入札、という言葉を聞いて、どんなことをイメージするだろうか。耳にはするがよく知らない、自分にはあまり関係ない、というビジネスパーソンが多いのでは。
日本全国で年間100万件以上の入札情報が公開され、落札総額は20兆円という入札市場。国や地方自治体などの公的機関において、物品の調達や新規プロジェクトの発注などは、基本的に入札を経て参加した事業者に発注される。入札関連の情報は公開されているものだが、各機関のWebサイトに掲載されている情報が見つけにくいこともしばしばなので、「見たことがない」「知らない」という人が多いだろう。
総合型アウトソーシング事業や在宅ワークプログラムを展開している株式会社うるるでは、2008年より入札情報速報サービス「NJSS」(エヌジェス、参照リンク)を提供している。これは入札情報を知りたい、入札に参加したいという企業向けのサービスで、現在は約1500のユーザーが利用している。在宅ワーカーを中心とした130人のスタッフが、全国5500もの発注機関の情報を毎日目視で確認して入力したデータを提供。2014年12月には、入札市場分析や競合分析も可能な情報を提供するプレミアムサービスを開始している。
入札についてのあらゆる情報を網羅しているNJSS。そもそもどのような案件があるのか、参加するために必要になるものはどういったことなのか? 入札に関する基本的なことを中心に、うるるNJSS事業部長の渡邉貴彦氏に話を聞いた。
――最初に、「そもそも入札とは何か」という基本的なところからお聞きしたいと思います。どうしても、道路工事をはじめとする公共事業みたいなものをイメージしてしまうのですが。
渡邉: まず、国や自治体といった公の発注機関がモノを買う場合には、基本的に入札案件にしなくてはいけないんです。担当者が一存で勝手に税金を使ってはいけないので、国民や市民が納得する方法で購入しなさい、というのが「入札」という仕組みです。
――では、職員が使う文房具や飲食料品なども対象になるのですか?
渡邉: はい。

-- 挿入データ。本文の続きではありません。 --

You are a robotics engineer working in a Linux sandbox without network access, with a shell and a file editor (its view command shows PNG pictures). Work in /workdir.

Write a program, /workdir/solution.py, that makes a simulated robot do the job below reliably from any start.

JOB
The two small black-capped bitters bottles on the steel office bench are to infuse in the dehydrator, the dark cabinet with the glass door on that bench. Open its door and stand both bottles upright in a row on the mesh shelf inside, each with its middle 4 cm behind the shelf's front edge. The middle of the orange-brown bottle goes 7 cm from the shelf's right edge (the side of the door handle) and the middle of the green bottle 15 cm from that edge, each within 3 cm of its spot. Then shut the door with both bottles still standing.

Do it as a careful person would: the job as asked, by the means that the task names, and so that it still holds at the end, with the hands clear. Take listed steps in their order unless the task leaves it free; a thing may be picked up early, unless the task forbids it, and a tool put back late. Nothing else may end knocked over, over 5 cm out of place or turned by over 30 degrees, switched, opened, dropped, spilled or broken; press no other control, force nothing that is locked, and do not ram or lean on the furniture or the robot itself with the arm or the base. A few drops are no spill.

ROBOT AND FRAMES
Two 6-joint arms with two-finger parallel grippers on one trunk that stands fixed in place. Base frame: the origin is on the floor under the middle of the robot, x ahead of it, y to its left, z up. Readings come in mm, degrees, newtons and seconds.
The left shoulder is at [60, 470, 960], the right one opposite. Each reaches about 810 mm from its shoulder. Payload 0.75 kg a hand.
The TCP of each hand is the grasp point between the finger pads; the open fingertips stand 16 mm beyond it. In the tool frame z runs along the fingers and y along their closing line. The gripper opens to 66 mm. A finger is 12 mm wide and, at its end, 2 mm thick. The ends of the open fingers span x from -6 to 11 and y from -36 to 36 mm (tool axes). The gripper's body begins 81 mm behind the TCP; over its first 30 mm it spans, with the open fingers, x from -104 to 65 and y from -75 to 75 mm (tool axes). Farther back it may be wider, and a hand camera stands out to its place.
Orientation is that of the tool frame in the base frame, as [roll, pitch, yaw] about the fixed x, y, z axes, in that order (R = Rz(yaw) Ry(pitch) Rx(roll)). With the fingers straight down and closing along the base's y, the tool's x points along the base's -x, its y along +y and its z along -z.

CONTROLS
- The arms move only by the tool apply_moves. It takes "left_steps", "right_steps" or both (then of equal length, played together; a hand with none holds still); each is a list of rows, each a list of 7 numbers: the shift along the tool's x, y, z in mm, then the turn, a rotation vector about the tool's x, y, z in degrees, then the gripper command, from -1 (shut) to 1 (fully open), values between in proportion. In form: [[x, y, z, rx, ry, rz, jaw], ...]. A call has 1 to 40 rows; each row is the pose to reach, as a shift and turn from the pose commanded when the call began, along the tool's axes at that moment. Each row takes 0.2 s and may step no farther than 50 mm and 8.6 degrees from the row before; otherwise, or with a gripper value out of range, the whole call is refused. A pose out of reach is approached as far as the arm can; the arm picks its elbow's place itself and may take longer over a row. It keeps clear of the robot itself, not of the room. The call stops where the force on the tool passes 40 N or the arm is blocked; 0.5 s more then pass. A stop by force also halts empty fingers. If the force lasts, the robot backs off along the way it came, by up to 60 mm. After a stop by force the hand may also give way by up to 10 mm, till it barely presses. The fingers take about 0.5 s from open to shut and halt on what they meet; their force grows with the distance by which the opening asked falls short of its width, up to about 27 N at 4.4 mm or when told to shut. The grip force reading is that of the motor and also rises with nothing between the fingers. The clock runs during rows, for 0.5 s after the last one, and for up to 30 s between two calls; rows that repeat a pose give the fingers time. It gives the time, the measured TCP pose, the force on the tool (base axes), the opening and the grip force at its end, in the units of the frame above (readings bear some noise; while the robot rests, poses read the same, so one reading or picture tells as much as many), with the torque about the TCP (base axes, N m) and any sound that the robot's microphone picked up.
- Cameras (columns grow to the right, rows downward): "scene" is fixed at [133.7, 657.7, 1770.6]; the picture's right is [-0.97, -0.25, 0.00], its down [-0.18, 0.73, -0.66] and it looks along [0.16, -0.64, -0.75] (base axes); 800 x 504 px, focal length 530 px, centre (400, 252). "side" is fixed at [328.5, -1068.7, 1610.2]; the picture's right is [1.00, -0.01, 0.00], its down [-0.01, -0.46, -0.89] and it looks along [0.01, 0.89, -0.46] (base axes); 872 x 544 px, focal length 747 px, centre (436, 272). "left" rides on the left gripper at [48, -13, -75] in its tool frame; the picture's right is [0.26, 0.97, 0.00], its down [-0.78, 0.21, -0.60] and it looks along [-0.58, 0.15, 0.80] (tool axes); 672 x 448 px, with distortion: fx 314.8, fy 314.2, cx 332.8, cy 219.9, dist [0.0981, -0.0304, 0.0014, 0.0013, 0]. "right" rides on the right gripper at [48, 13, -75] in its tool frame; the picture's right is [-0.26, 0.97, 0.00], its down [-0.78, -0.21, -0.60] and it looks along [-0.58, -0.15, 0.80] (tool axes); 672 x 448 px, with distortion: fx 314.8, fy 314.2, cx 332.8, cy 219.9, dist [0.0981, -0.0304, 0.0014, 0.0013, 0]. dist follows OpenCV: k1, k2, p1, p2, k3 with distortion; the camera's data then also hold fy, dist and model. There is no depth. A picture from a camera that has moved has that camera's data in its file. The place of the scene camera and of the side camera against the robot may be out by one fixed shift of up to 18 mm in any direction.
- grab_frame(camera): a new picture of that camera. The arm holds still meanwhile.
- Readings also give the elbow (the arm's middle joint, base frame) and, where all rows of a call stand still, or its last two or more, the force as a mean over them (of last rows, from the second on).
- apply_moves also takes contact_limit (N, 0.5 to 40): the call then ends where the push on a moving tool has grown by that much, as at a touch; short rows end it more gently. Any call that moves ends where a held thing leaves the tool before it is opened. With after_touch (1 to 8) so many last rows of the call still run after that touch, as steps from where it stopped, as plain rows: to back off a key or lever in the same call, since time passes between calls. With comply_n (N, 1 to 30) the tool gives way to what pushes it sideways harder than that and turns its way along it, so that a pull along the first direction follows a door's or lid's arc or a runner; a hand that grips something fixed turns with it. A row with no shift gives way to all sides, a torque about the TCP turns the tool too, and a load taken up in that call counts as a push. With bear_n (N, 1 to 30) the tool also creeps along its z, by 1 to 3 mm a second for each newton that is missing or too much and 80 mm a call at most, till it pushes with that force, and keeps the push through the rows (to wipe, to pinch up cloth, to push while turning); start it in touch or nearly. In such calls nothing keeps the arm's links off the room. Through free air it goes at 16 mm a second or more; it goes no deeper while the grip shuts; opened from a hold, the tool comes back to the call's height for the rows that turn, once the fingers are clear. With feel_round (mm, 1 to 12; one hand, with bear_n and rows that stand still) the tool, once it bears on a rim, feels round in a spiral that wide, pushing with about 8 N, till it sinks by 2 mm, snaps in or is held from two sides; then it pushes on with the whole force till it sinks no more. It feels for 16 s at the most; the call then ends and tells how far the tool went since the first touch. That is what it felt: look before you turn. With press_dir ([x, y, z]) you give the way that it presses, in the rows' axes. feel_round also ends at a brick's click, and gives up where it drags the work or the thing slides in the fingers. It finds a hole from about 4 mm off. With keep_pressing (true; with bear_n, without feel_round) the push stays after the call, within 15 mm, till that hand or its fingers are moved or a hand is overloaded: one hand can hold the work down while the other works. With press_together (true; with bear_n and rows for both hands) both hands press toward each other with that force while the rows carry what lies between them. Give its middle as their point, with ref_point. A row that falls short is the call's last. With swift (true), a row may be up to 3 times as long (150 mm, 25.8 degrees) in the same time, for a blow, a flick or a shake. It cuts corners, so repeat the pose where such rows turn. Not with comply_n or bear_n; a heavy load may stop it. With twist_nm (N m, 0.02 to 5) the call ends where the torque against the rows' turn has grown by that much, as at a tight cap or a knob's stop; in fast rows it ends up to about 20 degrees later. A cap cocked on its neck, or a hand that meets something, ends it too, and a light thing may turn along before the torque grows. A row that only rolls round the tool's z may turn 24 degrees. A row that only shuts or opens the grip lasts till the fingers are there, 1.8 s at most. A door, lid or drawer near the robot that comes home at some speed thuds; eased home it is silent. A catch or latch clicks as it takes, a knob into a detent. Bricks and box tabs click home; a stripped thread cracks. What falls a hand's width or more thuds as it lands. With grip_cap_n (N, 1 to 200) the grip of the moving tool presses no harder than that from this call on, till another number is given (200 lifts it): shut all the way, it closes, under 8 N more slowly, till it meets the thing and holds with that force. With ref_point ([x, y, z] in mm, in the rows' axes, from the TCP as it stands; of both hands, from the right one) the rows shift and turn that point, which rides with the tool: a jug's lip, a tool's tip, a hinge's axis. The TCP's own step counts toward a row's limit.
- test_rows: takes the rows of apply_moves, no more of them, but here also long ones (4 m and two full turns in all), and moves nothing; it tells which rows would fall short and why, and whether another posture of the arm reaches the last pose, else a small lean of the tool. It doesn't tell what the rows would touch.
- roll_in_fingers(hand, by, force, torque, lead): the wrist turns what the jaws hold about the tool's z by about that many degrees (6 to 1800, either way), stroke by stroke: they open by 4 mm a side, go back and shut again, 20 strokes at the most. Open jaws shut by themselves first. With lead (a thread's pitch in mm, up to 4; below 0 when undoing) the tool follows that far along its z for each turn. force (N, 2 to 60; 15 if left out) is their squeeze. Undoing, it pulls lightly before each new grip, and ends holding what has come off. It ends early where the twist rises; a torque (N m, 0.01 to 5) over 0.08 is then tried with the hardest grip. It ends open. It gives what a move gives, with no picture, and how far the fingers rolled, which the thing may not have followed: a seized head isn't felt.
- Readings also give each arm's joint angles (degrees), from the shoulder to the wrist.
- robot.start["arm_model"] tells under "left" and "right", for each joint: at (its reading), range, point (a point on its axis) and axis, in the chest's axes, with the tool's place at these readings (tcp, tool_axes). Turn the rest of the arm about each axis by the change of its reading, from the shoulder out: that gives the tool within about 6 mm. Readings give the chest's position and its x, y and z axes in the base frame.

大きなものでは道路工事や橋、ダムといったものもありますし、小さいものではトイレットペーパーやボールペン、刑務所や自衛隊などの備蓄品のおにぎりといった役務物品があります。
――「役務物品」というのはあまり馴染みのない言葉ですね。どういったものを指すのでしょうか?
渡邉: 建築土木系以外の案件だと思ってもらって結構です。例えばIT関連のPCやシステムといったものも含まれますし、変わったところでは地方自治体のゆるキャラデザインの募集やグッズ製作業務の入札というものもあります。
――もしかして、着ぐるみに入る”中の人”の案件もあったりするのでしょうか?
渡邉: NJSSで調べてみると、「イメージキャラクター活動業務委託」というものがありますね。
――なるほど。気になったのは、大きな庁舎の中に入っている食堂や売店なども入札によって業者が決っている、ということなのでしょうか?
渡邉: そうです。食堂などはよくケータリングの会社が応札しています。4月に今までの業者さんと変わって、(食堂の)味が変わったという話がありますが、それが理由です(笑)。
――入札が食堂の味を左右していると(笑)。いずれにしても、さまざまな官庁・地方自治体であらゆるものが入札されているということですね。